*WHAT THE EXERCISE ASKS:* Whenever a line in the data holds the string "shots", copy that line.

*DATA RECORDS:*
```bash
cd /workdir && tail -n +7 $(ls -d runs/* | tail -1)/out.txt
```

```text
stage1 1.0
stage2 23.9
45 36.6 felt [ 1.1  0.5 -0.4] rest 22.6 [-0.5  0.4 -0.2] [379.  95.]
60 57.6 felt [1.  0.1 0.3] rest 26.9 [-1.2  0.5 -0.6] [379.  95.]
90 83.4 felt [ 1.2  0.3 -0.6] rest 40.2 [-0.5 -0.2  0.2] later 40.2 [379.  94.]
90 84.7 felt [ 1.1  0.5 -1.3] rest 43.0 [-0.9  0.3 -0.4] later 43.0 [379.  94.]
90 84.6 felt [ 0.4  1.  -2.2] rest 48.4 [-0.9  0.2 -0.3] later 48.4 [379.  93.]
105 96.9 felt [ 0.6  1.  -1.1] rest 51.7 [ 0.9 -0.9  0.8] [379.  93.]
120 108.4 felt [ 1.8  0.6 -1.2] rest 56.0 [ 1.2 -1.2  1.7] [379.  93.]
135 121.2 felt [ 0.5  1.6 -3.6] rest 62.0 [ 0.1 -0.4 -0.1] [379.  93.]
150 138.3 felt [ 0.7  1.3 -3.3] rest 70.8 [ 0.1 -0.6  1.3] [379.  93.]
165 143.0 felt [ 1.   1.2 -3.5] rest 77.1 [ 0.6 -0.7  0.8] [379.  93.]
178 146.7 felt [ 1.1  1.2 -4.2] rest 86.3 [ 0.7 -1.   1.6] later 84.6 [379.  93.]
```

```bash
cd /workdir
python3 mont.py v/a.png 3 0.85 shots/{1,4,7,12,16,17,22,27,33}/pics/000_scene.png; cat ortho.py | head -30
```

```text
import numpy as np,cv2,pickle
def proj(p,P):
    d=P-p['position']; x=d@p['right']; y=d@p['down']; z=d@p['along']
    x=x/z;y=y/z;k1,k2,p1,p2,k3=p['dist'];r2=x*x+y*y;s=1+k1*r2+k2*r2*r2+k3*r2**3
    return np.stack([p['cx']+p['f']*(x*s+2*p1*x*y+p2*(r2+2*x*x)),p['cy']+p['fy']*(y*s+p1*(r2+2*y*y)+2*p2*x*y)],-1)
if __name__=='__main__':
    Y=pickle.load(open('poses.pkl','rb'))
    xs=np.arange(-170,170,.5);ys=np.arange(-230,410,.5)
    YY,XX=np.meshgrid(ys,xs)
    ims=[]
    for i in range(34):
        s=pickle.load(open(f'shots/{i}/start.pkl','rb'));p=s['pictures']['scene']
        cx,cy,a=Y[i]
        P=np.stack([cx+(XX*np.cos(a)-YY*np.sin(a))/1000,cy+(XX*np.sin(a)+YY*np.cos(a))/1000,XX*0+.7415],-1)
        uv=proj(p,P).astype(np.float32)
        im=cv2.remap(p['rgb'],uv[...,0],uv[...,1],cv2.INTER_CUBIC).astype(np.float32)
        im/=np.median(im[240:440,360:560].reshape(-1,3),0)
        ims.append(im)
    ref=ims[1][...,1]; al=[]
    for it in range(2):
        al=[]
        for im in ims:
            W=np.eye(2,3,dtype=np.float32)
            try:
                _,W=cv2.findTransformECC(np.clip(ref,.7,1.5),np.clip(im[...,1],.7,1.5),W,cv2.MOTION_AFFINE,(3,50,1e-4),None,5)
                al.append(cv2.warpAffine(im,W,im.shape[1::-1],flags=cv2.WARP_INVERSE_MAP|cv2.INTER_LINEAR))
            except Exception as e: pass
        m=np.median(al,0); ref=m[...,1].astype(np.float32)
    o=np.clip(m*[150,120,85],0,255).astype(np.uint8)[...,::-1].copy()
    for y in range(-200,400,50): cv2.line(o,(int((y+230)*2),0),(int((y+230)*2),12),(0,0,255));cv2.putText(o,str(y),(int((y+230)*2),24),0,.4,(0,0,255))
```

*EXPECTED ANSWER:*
python3 mont.py v/a.png 3 0.85 shots/{1,4,7,12,16,17,22,27,33}/pics/000_scene.png; cat ortho.py | head -30
        s=pickle.load(open(f'shots/{i}/start.pkl','rb'));p=s['pictures']['scene']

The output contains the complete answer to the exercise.